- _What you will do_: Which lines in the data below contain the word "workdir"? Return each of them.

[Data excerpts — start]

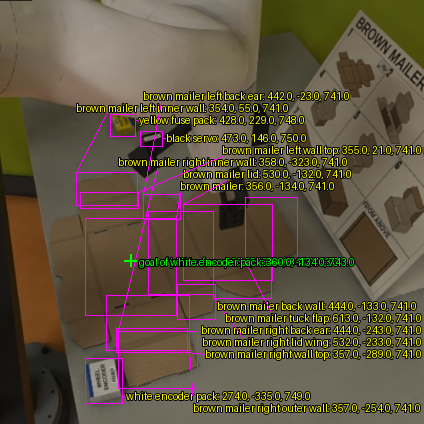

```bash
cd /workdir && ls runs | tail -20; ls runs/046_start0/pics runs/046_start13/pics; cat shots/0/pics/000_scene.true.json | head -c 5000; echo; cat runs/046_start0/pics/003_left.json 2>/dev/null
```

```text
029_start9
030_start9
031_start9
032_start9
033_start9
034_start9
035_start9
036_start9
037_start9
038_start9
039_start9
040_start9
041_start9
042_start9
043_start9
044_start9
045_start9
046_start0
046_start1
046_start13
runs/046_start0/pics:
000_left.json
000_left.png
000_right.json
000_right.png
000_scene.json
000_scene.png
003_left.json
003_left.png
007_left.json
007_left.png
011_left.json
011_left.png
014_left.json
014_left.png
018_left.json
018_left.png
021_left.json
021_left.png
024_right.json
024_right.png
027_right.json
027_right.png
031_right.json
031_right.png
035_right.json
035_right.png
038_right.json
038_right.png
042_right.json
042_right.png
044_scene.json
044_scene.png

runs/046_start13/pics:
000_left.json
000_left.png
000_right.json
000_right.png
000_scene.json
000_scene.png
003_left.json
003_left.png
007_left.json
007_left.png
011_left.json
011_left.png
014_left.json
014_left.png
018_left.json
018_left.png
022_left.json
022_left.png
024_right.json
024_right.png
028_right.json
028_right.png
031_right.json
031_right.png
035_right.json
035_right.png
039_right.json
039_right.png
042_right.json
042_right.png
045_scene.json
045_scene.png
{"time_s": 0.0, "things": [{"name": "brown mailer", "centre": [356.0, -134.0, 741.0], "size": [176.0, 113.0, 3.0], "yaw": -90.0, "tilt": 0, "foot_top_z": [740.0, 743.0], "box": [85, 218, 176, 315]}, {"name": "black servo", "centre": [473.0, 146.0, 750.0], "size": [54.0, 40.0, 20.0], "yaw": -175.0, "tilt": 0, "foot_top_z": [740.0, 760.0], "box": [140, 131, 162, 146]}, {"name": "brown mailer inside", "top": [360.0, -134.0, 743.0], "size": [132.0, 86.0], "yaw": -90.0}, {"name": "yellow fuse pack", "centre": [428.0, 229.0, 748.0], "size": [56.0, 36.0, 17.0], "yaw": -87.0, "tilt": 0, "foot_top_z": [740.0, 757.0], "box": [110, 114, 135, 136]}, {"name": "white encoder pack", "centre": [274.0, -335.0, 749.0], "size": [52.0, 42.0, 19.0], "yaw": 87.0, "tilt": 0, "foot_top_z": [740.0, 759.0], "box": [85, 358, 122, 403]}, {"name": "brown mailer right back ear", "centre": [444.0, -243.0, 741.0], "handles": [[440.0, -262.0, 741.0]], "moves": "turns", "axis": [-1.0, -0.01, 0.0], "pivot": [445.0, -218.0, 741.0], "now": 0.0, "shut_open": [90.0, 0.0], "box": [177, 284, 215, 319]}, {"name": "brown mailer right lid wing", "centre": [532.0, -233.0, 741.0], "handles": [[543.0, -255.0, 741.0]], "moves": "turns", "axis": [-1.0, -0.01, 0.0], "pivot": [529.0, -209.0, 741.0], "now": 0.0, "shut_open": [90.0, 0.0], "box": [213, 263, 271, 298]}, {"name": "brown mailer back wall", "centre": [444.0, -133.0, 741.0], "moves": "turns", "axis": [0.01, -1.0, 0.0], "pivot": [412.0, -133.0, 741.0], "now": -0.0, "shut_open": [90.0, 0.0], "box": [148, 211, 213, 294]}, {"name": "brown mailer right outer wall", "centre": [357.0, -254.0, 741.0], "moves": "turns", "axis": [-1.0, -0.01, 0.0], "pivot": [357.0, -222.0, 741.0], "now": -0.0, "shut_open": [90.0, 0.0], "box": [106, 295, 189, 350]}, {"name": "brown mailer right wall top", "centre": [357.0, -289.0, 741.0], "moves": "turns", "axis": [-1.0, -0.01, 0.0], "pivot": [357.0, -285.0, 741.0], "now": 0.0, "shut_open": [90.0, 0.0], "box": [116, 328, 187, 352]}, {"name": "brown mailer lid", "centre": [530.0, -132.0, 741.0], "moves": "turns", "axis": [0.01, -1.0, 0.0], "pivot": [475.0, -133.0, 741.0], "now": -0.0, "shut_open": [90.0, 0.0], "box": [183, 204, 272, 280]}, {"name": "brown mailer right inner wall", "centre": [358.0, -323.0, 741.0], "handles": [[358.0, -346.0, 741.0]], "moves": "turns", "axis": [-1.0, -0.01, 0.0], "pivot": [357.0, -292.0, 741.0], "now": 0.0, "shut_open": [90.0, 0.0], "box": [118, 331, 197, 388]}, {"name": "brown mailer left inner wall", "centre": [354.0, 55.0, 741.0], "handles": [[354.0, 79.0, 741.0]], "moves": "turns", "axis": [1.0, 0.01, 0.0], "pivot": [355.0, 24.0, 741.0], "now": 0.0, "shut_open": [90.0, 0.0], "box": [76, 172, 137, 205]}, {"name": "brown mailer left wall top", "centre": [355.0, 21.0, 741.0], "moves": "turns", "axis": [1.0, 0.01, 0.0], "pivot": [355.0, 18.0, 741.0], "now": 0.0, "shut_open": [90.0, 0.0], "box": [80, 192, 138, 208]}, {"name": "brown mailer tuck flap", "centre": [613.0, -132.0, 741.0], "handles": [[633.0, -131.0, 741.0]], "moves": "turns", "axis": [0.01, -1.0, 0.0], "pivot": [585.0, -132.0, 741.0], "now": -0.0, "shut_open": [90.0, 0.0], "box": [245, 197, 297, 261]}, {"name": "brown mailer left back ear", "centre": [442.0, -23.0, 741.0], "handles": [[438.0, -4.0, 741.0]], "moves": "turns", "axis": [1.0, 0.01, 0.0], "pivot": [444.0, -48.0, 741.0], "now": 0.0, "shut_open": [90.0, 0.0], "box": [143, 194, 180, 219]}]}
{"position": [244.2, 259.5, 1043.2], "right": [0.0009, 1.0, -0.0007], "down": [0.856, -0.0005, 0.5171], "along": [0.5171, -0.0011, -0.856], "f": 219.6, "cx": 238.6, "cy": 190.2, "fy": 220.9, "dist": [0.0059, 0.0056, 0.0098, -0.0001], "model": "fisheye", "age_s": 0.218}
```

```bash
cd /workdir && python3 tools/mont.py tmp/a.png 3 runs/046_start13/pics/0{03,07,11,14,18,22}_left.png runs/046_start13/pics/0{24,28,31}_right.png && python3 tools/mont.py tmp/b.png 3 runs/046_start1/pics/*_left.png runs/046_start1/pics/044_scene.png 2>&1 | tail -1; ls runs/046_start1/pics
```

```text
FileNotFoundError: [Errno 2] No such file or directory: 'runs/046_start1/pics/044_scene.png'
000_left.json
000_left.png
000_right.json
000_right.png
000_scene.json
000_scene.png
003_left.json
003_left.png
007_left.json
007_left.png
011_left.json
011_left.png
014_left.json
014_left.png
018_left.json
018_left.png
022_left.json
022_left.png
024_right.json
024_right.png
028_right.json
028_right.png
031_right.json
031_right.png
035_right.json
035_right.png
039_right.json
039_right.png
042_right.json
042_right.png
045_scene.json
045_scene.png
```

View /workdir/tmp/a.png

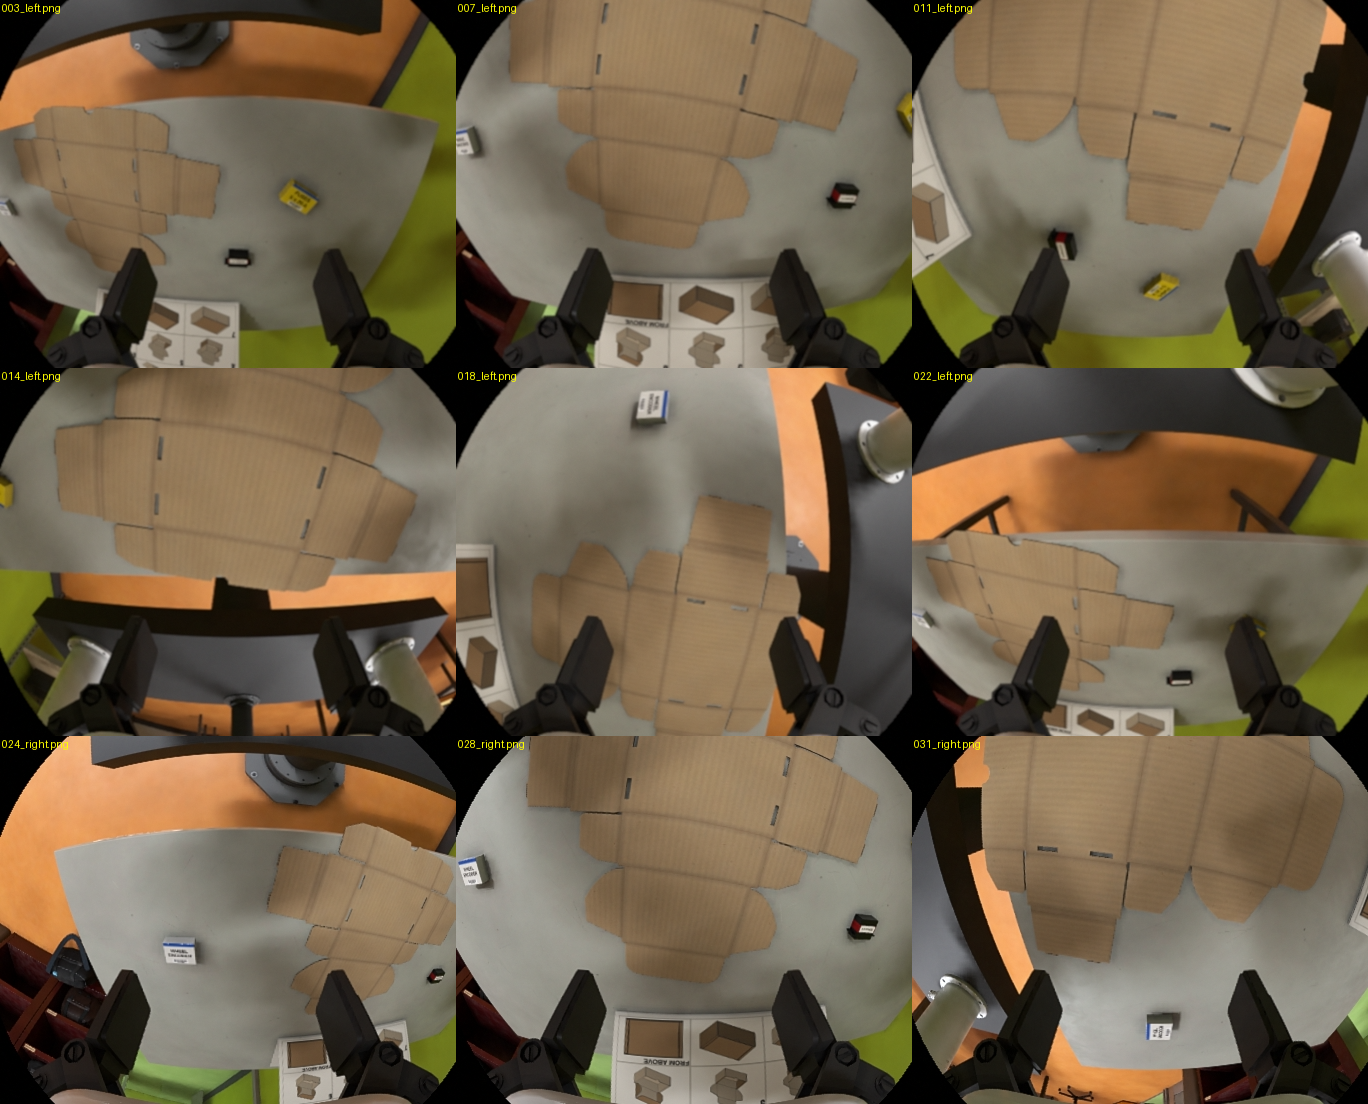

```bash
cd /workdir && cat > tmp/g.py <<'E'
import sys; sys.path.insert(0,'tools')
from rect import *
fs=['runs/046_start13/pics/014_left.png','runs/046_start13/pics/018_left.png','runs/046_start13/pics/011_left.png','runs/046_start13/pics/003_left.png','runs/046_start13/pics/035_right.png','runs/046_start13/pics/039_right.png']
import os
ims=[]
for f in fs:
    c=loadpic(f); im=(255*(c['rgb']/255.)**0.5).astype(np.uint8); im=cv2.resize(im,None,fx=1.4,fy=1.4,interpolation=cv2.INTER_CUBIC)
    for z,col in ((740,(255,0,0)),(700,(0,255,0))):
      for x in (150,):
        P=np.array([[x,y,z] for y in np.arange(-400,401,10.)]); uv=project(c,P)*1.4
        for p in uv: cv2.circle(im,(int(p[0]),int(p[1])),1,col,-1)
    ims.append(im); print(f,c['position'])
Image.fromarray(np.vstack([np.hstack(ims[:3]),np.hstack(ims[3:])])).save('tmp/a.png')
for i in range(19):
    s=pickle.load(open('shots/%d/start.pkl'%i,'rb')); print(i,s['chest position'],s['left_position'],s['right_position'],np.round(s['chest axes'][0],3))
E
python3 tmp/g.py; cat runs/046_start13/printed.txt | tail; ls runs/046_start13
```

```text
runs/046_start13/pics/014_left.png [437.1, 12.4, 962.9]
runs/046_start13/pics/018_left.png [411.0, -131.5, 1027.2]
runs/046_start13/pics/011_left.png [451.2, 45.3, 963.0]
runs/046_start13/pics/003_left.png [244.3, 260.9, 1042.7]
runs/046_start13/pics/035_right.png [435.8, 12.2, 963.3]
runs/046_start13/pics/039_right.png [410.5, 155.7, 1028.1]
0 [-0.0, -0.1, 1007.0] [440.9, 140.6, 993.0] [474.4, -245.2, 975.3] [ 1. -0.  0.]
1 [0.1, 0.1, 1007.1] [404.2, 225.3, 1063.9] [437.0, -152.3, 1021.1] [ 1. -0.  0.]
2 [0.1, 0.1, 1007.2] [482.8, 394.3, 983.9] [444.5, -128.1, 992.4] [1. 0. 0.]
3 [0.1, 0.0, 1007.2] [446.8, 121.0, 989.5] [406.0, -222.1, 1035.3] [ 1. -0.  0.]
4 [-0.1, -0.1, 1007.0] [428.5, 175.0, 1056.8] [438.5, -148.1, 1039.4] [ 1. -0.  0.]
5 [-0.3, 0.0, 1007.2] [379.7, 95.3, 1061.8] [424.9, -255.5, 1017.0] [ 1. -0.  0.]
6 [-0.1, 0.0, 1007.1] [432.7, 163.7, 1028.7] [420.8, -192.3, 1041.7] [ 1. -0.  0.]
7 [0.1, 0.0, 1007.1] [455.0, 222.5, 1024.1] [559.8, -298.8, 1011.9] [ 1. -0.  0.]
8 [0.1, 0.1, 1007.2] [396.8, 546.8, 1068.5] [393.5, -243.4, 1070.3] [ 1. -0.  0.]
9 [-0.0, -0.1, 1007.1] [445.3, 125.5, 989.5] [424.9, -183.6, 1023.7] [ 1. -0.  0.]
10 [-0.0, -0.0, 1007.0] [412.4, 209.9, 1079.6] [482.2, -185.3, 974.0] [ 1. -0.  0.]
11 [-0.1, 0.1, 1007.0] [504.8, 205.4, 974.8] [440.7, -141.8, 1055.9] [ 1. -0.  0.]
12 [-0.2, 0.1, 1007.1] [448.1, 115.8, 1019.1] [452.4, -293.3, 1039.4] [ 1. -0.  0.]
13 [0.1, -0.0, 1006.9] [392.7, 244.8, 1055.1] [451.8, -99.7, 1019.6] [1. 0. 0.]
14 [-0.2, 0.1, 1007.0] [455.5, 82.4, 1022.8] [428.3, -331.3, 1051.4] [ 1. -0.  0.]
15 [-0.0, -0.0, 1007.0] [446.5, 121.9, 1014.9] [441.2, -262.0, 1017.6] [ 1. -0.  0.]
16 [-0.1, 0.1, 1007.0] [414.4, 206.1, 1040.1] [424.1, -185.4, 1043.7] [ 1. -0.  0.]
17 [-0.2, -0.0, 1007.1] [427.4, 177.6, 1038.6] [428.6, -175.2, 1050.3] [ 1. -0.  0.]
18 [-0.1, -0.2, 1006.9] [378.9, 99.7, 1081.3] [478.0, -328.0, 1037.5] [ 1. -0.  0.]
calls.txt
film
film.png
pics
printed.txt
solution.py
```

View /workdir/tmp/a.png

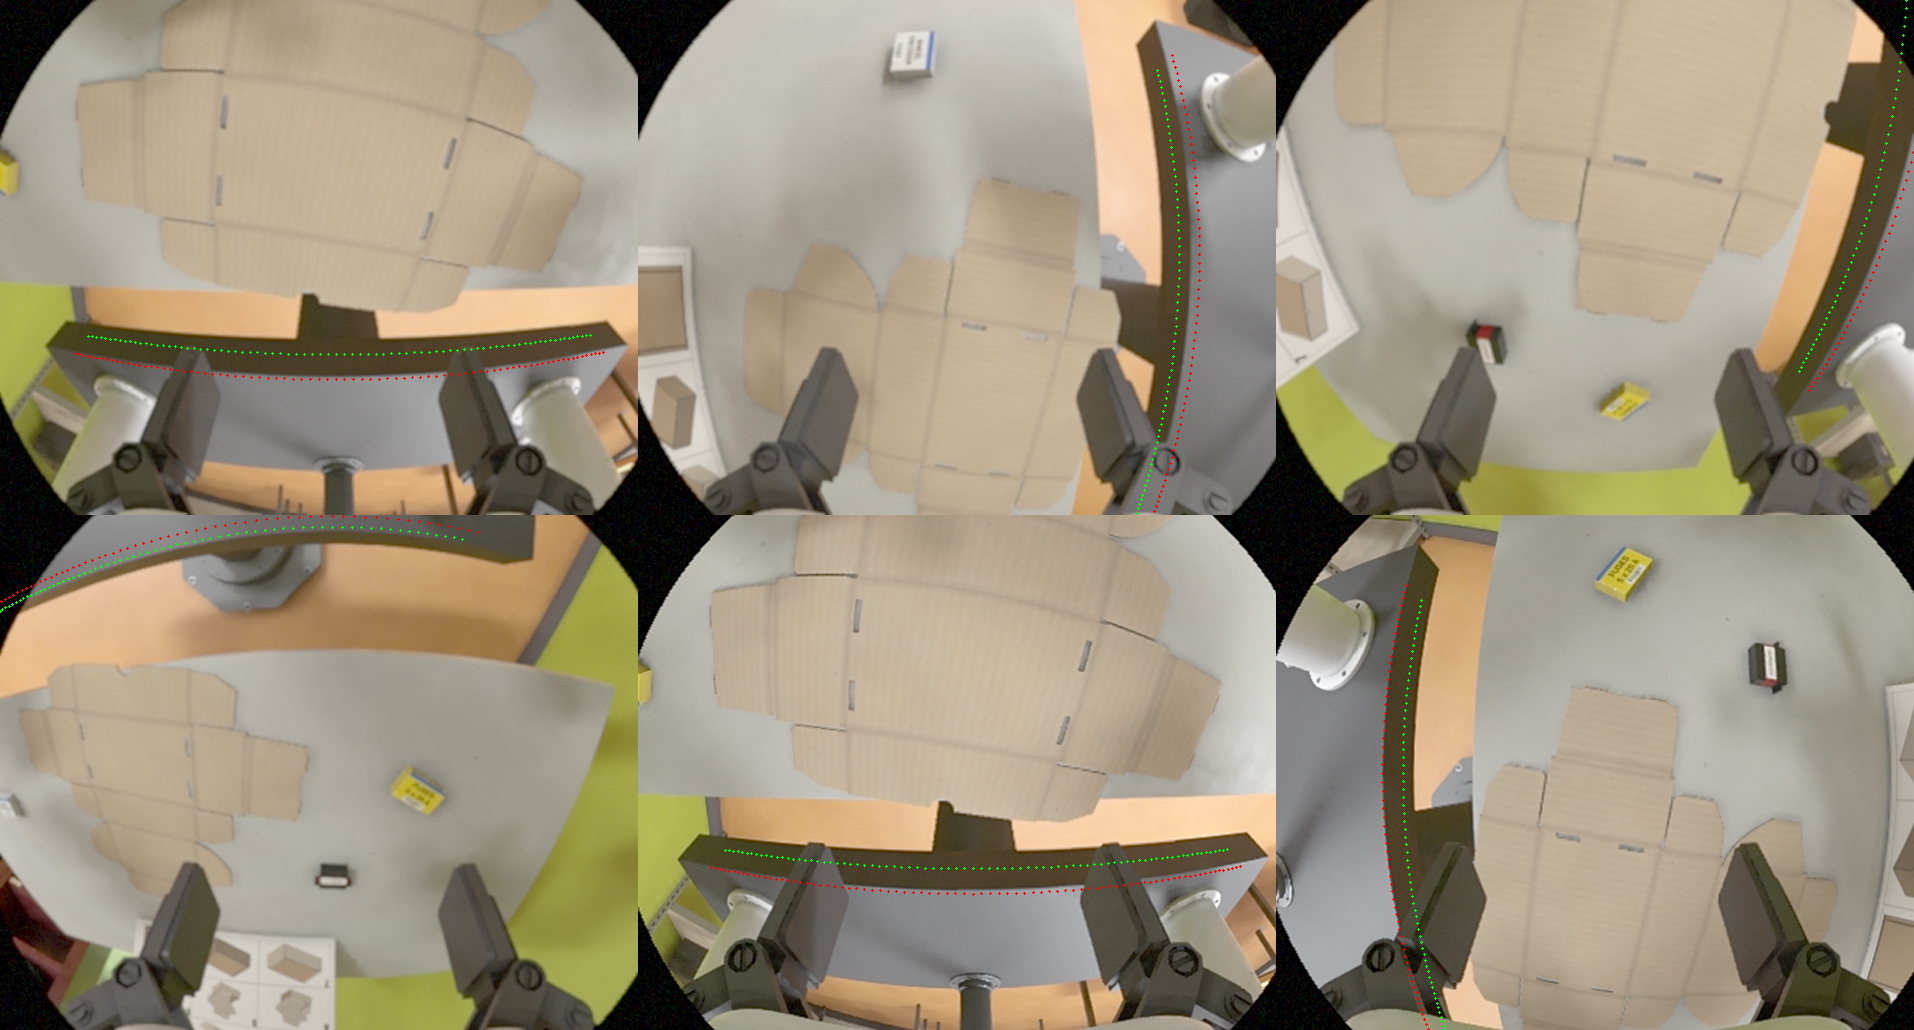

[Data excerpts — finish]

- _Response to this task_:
cd /workdir && ls runs | tail -20; ls runs/046_start0/pics runs/046_start13/pics; cat shots/0/pics/000_scene.true.json | head -c 5000; echo; cat runs/046_start0/pics/003_left.json 2>/dev/null
cd /workdir && python3 tools/mont.py tmp/a.png 3 runs/046_start13/pics/0{03,07,11,14,18,22}_left.png runs/046_start13/pics/0{24,28,31}_right.png && python3 tools/mont.py tmp/b.png 3 runs/046_start1/pics/*_left.png runs/046_start1/pics/044_scene.png 2>&1 | tail -1; ls runs/046_start1/pics
View /workdir/tmp/a.png
cd /workdir && cat > tmp/g.py <<'E'
View /workdir/tmp/a.png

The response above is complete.